The present study demonstrates the accuracy and applicability of the developed workflow which allows the creation of an affordable, metal individualized navigational template by integration FEA in the design and surgical planning process. The integration of FEA in the pedicle screw intraoperative navigation was investigated by Abbeele M. et al.

[127], however the application of FEA in the design process of a navigational template in spine surgery by integrating the patient bone mineral density related material properties is new. The results of the simulations showed that the convergent S1 insertion is significantly stiffer than the divergent ALA insertion. This finding is supported by cadaveric experimental studies [128], [129] and clinical experience as well [130]. The biomechanical difference of the convergent and divergent insertions relies on the differences in the local bone mineral densities [131].

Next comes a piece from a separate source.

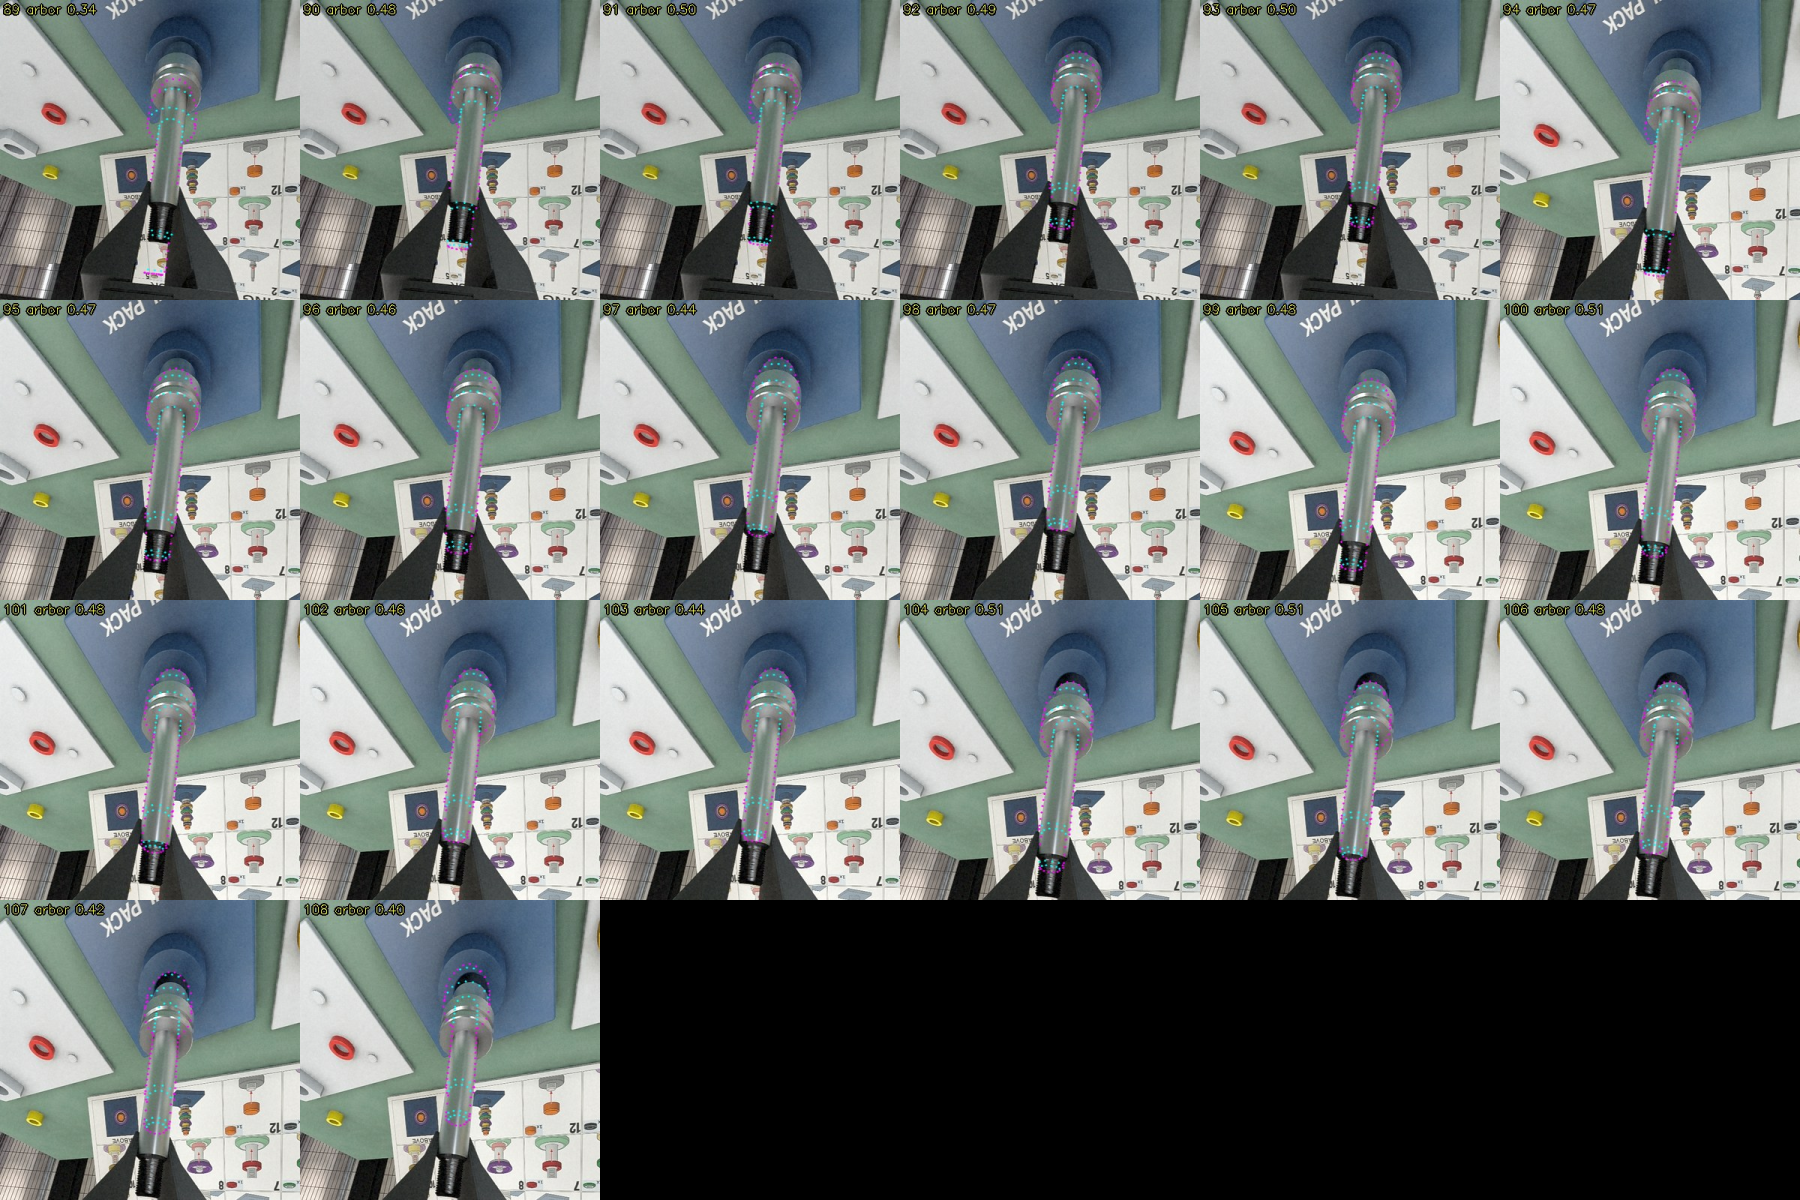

The combination of the 3D printing technology and cobalt-chrome casting makes the manufacturing process more affordable. Investment casting of cobalt-chrome is a widely used technology in dental laboratories [132]. 3D printed patterns for casting is an accepted method in dentistry [132], [133]; however, its application in spine surgery navigational templates is novel. The production of individualized metal navigational templates for screw

based alloys [134] , but at a higher cost and lower accessibility compared to dental casting.

Metal templates are robust, resistant to damage and can also be easily autoclaved [134].

It is widely accepted in the literature to use cadavers for testing, evaluating the fitting accuracy of a navigational template [135]. FDM technology can produce geometrically accurate spine physical models [136] and the different designs can be tested as well as the drilling accuracy can be evaluated. The use of FDM models for design process evaluation and development is advantageous due to the possibility to include retrospective patient imaging data with complex anatomical/geometrical variation (deformities, tumours, etc.) which is extremely difficult to control and integrate in the case of cadaveric specimen studies.

According to the Gertzbein-Robbins scale [137] the template theoretically allows an accurate (grade A) screw insertion (Figure 46). The suggested screw insertion surgical technique uses the philosophy of the minimally invasive pedicle screw insertion techniques (MIS) by using a Kirschner wire, cannulated tap and a pedicle screw. This technique can easily be performed by any spine surgeon familiar with MIS pedicle screw insertion.

Limitations of this study include the fact that the developed template is presented using a single case, however the workflow can be applied for different parts of the spine with different geometrical difficulties/pathologies. The presented FEA models’ loading conditions are simplified as well as the material property assignments; more complex FEA investigations would be desirable. In the future, a randomized study of specific subtypes of spinal pathologies (tumours, deformities, etc.) with a larger sample size would be preferred to demonstrate the clinical efficacy and cost-effectiveness of the developed methodology.